Gidhabal


The Gidabal, also known as Kitabal and Githabul, are an indigenous Australian tribe of southern Queensland, who inhabited an area in south-east Queensland and north-east New South Wales, now within the Southern Downs, Tenterfield and Kyogle Local Government regions.

Language

The Githabul call their language Githabul - it is variety of the Condamine-Upper Clarence language, a dialect cluster of the wider Bundjalungic branch of Pama–Nyungan language family, though the Githabul dislike calling their language Bundjalung as a descriptor of their speech.

Country

According to Norman Tindale, the Githabul ranged over some of territory which lay around the headwaters of the Clarence, Richmond, and Logan rivers on the Great Dividing Range. he adds that it extended from Killarney to Urbenville, Woodenbong, Unumgar, and Tooloom. at Rathdowney and about Spicer Gap.
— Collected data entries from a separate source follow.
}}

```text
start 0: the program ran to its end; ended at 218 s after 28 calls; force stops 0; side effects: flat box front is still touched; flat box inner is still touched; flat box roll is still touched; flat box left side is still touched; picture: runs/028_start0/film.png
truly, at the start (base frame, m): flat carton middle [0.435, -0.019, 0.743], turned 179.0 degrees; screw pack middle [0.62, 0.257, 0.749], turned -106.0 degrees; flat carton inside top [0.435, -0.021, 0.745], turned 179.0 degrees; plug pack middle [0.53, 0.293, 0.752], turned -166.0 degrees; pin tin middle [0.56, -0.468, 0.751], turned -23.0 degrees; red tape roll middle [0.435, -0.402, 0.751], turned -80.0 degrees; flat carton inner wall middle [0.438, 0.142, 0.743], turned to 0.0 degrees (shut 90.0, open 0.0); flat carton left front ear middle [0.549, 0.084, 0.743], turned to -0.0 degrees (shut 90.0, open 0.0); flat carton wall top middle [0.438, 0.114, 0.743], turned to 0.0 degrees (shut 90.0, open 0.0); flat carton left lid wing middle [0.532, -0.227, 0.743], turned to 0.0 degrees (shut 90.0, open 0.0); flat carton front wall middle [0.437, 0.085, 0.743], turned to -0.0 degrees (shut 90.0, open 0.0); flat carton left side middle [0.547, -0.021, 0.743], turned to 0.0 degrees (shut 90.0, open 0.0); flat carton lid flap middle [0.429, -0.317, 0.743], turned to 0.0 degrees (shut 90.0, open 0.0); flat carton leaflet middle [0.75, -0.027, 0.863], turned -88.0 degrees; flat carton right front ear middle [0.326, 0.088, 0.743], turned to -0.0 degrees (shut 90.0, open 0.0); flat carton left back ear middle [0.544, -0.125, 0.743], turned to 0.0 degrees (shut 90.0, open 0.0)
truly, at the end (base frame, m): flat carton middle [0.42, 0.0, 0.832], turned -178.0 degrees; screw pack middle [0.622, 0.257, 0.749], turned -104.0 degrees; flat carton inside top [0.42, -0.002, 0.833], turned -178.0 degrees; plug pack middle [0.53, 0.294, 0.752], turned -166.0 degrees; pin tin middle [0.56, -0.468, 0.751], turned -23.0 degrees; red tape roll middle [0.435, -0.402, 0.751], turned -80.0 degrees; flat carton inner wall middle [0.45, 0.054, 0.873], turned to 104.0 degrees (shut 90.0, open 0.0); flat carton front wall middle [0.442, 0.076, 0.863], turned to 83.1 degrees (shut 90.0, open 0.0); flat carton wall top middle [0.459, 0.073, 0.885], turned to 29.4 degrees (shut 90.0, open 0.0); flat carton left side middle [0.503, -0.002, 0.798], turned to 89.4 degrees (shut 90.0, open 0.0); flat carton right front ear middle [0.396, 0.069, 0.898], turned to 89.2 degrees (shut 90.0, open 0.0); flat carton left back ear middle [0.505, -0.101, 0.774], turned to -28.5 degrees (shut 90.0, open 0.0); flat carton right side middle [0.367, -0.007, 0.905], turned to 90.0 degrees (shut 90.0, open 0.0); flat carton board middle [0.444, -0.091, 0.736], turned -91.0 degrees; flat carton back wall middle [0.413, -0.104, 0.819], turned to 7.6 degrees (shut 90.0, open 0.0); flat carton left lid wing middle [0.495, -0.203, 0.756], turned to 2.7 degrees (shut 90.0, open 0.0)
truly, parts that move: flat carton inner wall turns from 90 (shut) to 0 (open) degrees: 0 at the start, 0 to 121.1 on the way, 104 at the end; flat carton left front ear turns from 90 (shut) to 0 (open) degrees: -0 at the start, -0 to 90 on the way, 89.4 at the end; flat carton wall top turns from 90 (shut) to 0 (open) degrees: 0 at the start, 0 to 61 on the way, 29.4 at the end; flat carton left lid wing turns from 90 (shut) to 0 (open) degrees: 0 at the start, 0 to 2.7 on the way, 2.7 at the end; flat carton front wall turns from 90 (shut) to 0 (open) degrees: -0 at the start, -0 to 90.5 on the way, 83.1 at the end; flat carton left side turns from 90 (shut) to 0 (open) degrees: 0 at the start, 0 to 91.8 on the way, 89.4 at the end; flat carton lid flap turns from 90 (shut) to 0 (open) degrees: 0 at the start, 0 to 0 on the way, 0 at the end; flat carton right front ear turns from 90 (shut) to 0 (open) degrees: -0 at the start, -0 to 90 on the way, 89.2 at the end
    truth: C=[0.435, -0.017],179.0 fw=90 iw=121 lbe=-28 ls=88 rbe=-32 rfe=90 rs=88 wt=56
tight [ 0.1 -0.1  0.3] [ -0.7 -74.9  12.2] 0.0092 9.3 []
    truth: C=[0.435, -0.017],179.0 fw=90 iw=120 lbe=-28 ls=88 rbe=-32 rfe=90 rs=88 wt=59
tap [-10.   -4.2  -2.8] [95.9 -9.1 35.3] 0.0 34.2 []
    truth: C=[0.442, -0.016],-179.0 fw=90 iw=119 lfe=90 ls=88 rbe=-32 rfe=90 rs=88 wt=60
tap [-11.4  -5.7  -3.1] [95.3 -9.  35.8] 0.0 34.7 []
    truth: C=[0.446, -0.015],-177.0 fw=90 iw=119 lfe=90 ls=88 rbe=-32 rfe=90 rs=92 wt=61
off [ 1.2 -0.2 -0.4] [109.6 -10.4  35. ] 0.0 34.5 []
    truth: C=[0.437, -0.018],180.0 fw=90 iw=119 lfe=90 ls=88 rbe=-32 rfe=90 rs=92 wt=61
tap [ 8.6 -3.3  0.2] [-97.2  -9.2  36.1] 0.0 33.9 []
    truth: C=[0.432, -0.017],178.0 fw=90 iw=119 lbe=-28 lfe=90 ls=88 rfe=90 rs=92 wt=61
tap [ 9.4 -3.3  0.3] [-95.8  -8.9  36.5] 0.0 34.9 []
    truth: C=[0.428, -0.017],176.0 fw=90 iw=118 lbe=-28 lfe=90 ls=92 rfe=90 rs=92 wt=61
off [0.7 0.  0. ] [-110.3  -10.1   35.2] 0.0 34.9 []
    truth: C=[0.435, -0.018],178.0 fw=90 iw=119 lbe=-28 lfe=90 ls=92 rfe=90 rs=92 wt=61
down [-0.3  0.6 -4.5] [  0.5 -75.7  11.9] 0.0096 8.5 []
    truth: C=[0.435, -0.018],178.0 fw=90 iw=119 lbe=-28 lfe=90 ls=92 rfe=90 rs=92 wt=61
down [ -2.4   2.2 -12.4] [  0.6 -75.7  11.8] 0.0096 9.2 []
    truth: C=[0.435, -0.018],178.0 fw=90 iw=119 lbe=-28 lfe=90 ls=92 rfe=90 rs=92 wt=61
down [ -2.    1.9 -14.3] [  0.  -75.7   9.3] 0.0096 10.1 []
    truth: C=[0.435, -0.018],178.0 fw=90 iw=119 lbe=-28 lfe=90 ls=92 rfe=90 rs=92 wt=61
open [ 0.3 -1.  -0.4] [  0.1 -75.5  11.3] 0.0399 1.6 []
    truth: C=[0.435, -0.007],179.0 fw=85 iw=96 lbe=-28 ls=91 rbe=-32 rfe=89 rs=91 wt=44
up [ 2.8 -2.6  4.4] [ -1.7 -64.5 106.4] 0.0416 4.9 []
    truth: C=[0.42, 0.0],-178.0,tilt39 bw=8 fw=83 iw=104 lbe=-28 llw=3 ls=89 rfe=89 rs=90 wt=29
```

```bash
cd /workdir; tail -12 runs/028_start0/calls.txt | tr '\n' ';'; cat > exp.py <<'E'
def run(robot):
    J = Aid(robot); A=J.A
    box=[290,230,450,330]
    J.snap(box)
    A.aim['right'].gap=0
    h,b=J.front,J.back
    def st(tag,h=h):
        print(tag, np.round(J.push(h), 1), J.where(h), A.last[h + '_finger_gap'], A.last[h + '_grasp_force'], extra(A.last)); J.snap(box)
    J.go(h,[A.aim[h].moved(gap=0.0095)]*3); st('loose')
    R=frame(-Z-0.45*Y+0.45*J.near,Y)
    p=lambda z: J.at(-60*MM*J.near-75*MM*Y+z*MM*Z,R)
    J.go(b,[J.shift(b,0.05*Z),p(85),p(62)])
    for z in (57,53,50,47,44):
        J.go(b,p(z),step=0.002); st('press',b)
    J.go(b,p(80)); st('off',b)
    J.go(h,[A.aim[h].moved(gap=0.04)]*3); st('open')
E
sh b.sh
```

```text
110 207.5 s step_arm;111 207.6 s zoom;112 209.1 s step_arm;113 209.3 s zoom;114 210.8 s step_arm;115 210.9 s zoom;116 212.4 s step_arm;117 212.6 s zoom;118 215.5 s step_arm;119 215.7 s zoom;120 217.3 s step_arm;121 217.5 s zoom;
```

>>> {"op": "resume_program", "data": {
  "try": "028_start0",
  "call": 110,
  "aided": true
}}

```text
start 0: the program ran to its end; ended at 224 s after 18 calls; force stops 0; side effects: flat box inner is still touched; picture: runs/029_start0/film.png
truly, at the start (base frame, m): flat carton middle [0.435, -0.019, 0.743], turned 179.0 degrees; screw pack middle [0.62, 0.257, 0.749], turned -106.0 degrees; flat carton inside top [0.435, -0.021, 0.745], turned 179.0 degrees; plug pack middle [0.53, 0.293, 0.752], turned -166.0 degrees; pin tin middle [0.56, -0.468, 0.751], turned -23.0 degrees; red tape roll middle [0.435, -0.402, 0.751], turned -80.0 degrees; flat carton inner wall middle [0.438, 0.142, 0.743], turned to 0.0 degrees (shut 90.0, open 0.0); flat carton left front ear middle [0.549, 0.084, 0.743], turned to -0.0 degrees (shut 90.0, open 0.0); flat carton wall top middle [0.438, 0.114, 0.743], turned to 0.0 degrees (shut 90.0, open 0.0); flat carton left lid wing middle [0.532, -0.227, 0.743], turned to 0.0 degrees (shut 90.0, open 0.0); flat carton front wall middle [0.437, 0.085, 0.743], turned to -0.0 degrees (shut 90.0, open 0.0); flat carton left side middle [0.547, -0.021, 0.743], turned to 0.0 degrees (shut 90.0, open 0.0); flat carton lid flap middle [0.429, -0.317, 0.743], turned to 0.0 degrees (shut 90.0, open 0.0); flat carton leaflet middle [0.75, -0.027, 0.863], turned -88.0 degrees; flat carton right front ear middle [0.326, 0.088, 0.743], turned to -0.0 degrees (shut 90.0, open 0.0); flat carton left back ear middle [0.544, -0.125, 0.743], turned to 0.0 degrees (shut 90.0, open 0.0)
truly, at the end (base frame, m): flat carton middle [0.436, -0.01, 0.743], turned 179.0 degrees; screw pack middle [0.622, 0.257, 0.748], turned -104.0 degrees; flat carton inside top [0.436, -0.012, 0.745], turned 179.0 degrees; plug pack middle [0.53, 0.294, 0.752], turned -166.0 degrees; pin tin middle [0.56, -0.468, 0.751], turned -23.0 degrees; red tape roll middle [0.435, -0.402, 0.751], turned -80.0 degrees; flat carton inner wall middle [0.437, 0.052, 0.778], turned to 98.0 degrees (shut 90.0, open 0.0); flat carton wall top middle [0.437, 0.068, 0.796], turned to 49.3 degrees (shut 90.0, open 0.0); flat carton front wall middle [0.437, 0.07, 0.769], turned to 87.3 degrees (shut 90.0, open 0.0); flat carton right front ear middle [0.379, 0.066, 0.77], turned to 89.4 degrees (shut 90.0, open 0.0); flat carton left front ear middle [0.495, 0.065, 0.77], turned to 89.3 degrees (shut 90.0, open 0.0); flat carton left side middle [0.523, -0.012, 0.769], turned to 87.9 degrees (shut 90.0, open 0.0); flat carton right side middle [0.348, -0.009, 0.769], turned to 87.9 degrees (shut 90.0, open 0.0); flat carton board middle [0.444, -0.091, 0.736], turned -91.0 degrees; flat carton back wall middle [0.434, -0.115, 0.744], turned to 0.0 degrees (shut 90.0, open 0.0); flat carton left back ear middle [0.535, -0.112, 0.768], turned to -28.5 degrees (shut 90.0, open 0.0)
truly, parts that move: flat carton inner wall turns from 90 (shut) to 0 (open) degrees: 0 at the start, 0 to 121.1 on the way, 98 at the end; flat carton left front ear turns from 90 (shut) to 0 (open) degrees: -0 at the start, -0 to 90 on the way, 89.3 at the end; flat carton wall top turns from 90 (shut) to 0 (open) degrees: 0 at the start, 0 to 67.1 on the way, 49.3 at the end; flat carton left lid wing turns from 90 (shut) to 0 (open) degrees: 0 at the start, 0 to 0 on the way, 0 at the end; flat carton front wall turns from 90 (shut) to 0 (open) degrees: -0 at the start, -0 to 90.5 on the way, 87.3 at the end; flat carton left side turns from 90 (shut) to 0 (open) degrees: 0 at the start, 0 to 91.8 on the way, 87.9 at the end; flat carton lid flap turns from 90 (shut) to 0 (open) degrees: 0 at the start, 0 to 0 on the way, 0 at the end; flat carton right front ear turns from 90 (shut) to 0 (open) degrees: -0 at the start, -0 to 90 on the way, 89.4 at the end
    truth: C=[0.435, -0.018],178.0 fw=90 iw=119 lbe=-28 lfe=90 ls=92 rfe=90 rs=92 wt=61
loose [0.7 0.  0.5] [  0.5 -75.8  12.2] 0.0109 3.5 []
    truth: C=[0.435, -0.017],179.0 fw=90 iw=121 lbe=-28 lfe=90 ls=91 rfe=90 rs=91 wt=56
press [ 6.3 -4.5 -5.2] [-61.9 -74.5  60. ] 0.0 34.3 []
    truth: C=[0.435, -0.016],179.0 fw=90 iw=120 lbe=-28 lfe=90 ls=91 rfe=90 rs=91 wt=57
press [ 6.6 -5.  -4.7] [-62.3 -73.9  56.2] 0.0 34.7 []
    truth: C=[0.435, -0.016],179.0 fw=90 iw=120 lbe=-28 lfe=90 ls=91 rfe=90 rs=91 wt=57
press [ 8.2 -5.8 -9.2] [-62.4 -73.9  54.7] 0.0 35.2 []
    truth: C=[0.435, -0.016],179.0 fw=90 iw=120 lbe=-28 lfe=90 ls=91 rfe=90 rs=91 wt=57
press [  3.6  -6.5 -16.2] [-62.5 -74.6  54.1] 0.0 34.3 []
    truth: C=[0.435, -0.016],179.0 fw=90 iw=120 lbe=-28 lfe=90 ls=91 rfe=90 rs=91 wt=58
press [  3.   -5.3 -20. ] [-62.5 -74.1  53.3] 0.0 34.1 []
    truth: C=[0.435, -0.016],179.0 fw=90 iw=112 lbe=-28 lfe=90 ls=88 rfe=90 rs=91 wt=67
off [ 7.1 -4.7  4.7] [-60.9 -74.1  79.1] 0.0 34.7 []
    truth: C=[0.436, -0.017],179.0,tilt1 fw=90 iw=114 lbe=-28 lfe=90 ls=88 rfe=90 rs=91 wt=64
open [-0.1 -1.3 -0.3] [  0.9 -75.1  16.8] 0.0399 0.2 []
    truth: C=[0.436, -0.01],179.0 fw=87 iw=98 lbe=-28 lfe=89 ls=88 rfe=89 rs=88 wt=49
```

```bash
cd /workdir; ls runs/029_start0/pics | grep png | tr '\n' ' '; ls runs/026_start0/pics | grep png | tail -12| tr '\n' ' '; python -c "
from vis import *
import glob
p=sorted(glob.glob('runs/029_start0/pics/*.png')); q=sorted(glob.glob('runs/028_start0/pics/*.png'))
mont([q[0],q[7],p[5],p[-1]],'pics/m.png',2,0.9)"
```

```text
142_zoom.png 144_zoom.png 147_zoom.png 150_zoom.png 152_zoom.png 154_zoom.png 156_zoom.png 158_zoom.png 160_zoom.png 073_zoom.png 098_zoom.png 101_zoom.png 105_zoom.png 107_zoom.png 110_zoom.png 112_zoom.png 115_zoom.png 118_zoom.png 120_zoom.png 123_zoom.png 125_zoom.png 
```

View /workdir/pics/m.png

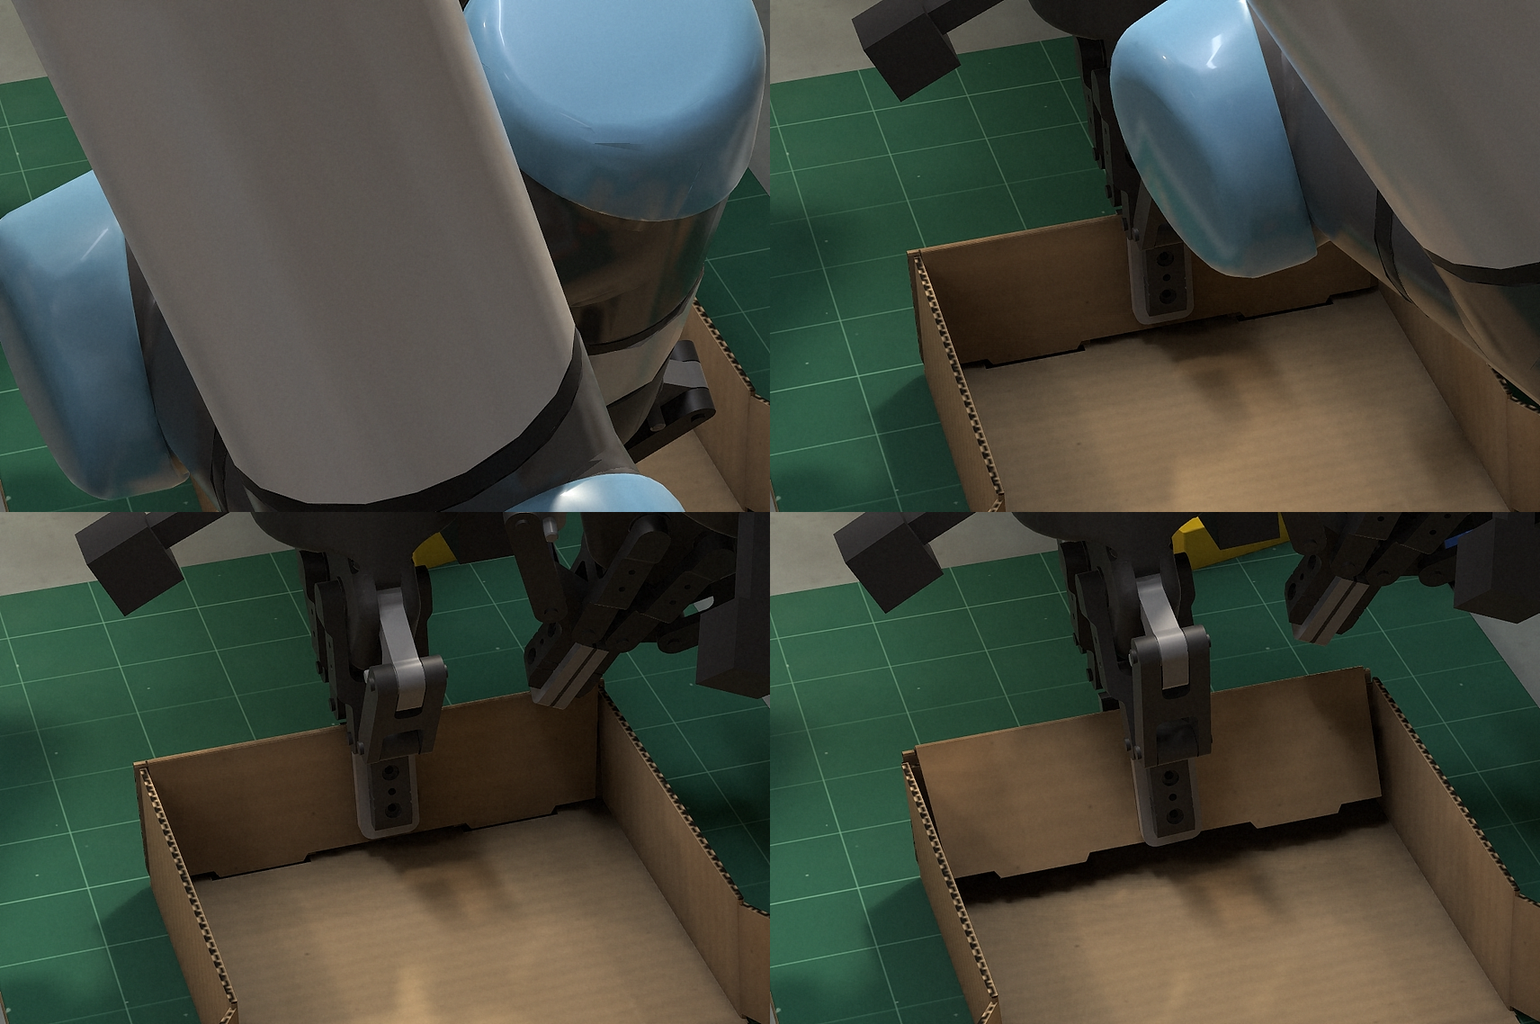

Tindale placed its southern reaches near the vicinity of Tabulam and Drake.

Social organization

R. H. Mathews visited with the Githabul in 1898 and picked up the following information concerning their social divisions, which were fourfold.
CycleMotherFatherSonDaughter
KarrpiyanBarranganDyerwainBandyoorBandyooran
KarrpiyanBandyooranBundaBarrangBarrangan
TiyatyiDyerwainganBarrangBundaBundagan
TiyatyiBundaganBandyoorDyerwainDyerwaingan

History of contact

Native title

In September 1995 Githabul legal scholar Trevor Close, on behalf of his people, lodged a native title claim for 140,600 hectares in the Kyogle, Woodenbong and Tenterfield areas in northeast New South Wales and in Queensland, south of Rathdowney. Justice Catherine Branson of the Federal Court of Australia, on 29 November 2007, made a consent determination recognising their non-exclusive native title rights and interests over in nine national parks and 13 state forests in northern New South Wales.